This is my third summer with a Square Foot Garden. Every year has been full of hope and promise but devoid of results. The premise of the square foot gardens is that with a high-quality soil blend, you can grow a lot of produce in small areas. The soil is theoretically so rich and abundant that you don't even need deep gardens. So 2 years ago I put out a lot of money to create 3 square gardens that hold 16 square feet each and to make a really fabulous soil blend with vermiculite, peat moss, and a bajillion kinds of compost. Each year it's started out well, but the plants never really take off and thrive. This year, soil tests showed that my garden was completely devoid of essential nutrients, so I've been fertilizing organically, but my garden is still doing what it always does--not much.
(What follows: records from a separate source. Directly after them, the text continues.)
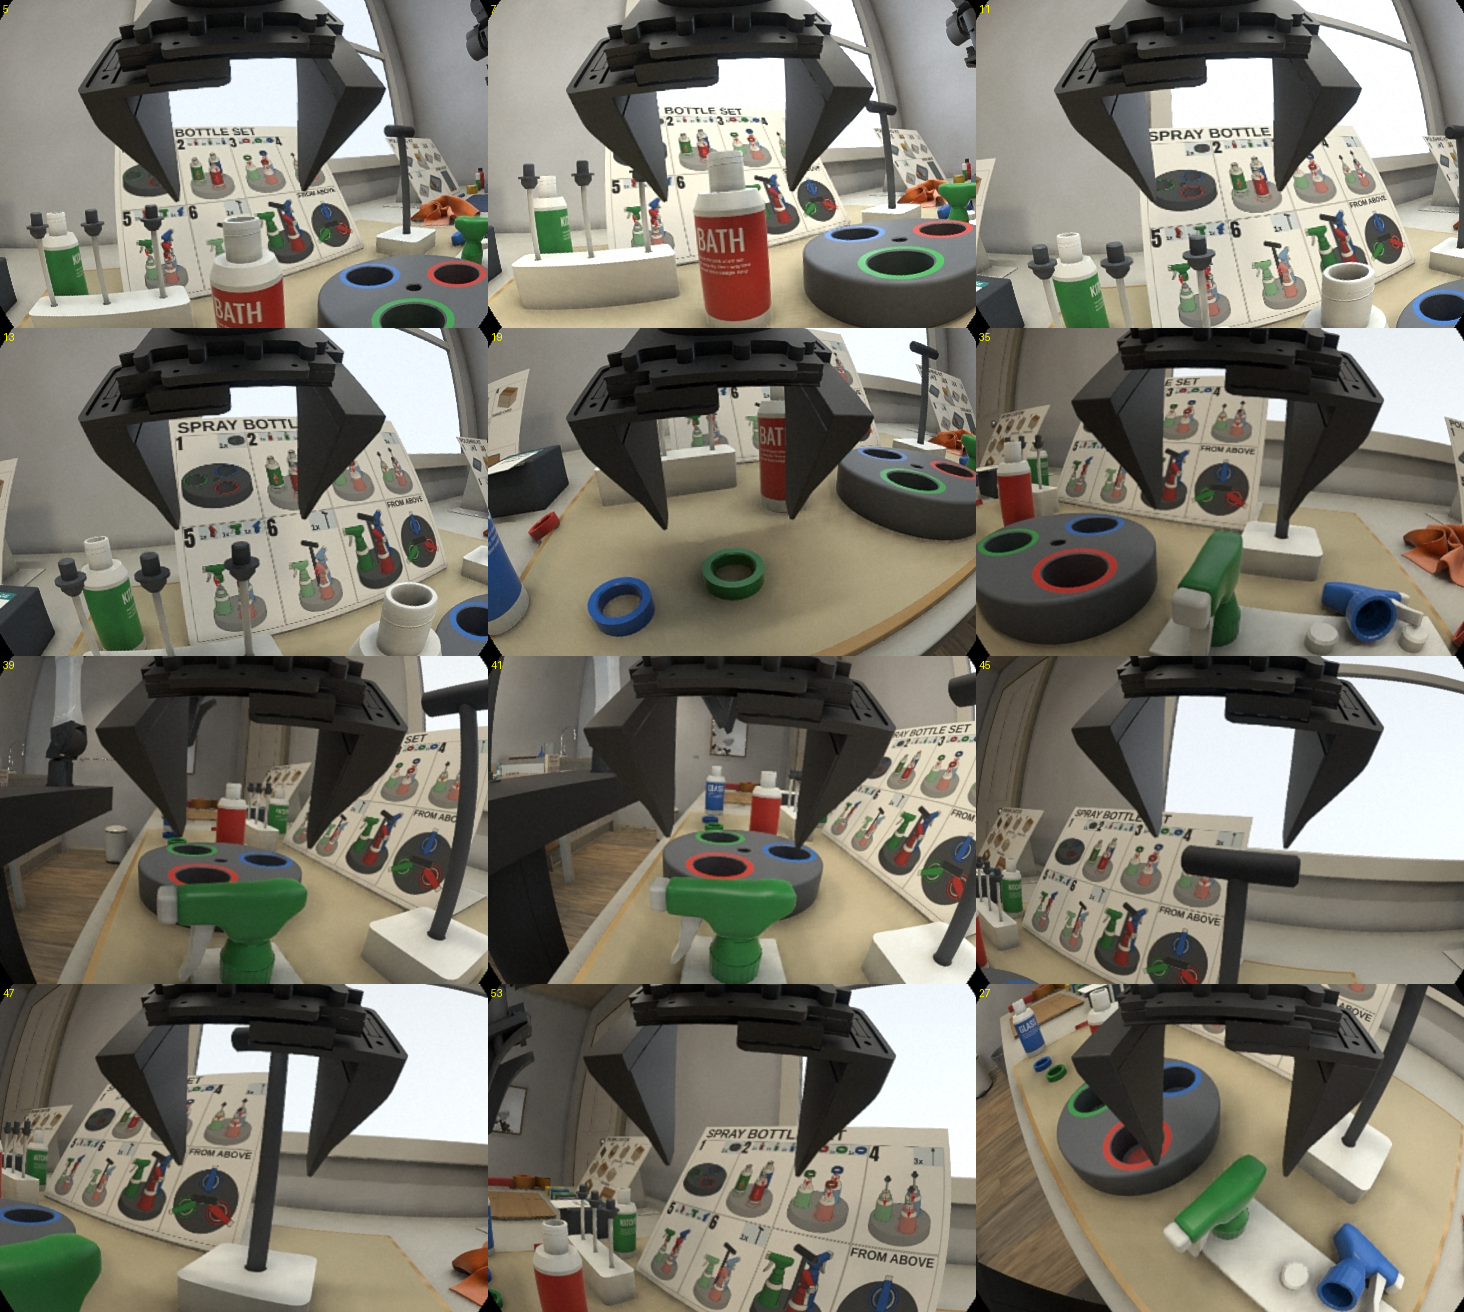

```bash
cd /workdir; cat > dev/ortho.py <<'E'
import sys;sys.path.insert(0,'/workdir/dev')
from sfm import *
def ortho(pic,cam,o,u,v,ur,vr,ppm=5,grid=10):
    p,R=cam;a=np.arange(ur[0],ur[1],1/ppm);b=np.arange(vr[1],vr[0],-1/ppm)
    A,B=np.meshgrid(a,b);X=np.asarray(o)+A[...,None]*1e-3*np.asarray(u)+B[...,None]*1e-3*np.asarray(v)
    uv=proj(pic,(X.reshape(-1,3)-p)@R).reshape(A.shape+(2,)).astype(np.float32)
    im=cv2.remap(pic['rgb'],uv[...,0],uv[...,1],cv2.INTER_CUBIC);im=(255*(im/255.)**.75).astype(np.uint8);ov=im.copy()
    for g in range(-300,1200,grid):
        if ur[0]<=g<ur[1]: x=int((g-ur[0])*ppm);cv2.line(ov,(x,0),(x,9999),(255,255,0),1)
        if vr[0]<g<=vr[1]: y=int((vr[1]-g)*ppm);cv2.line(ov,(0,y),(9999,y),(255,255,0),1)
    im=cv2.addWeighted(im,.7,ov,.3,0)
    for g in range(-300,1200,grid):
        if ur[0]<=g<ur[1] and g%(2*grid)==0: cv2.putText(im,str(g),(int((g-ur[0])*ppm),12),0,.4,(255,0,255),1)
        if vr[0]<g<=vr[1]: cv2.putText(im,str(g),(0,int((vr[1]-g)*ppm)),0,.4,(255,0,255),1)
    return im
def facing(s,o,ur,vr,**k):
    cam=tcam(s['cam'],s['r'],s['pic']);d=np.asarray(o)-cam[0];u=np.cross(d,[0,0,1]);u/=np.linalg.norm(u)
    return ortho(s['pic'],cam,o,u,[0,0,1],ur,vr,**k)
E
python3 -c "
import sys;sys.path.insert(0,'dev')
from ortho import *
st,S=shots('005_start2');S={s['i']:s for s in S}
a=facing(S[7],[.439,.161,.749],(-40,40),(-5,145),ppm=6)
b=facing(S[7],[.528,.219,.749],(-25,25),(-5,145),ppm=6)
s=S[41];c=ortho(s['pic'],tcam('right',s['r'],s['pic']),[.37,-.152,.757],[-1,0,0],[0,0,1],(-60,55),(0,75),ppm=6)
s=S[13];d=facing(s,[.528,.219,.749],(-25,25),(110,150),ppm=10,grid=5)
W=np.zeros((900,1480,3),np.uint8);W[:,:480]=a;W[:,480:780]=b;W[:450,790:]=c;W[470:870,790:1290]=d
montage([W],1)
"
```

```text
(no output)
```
Take for example the zucchinis. Two plants from the same batch, planted at the same time. The one on the left is in the square foot garden, and just very recently started growing a little. Despite its tiny size, it has bloomed, but I've seen this other years. The tiny plants can't grow a proper squash, so it will get to be a few inches then go soft and rotten on the vine, never reaching a proper size. The one on the right was planted in a container bag into planting soil that I bought for $9.99 at the gardening store. The one on the right is flourishing and I have confidence that those blossoms will actually bear fruit.
Similarly, I have 4 tomato plants in the square foot garden, and one in a container bag. The ones in the garden on the left are tiny, with a few odd blossoms. The one in the container is huge and has set fruit.
In past years, I've had promising potato plants, but the harvest always turns out to be about the same number of potatoes as I planted. So again, the potatoes have been put into bags. The plants started out in 4" of soil at the bottom of the bags, and bit by bit I've added enough soil until the bags are full. No guarantees that I'll get a bigger harvest this year, but I hope so.
The square foot garden that formerly held potatoes has now become my onion and carrot garden. The onions are flourishing but the carrots aren't. I hope that under those huge green onion tops are delicious and oniony onions, but considering how my potato plants looked great but had not much under the soil, I'm not confident.
Conclusion: These shallow square feet gardens aren't as effective as the book promised. It's just not as easy as they say to get soil that's so fabulous it can grow good plants in tiny spaces. If I total up the cost of the building materials, the soil, and then all the fertilizers, composts, and worm castings I've purchased to try to get something to grow, it's embarrassing. It makes gardening look like a casual pursuit of the wealthy and privileged, rather than a frugal way to expand one's food budget. Sure, a lovely homegrown tomato is priceless, but I don't have limitless money to throw away on trying to grow one. I could have bought bushels of fabulous produce every summer at the farmer's market for a lot less money.
2 comments:
I feel your pain! Gardening can be an expensive thing, unfortunately. We keep a deck garden of containers - tomatoes, herbs, cukes, and for the first time this year, peppers. We learn something new every year - but I think each yard is its own climatic zone and a lot relies on trial and error. We grow garlic by the roses down in the back yard, but we don't bother with veggies down there because we simply have too much shade. I feel badly about not growing a tonne of my own food, but the truth is, someone has to support the local farmstands :)
Reading this makes me so glad that I didn't make the square foot garden that I wanted to last year!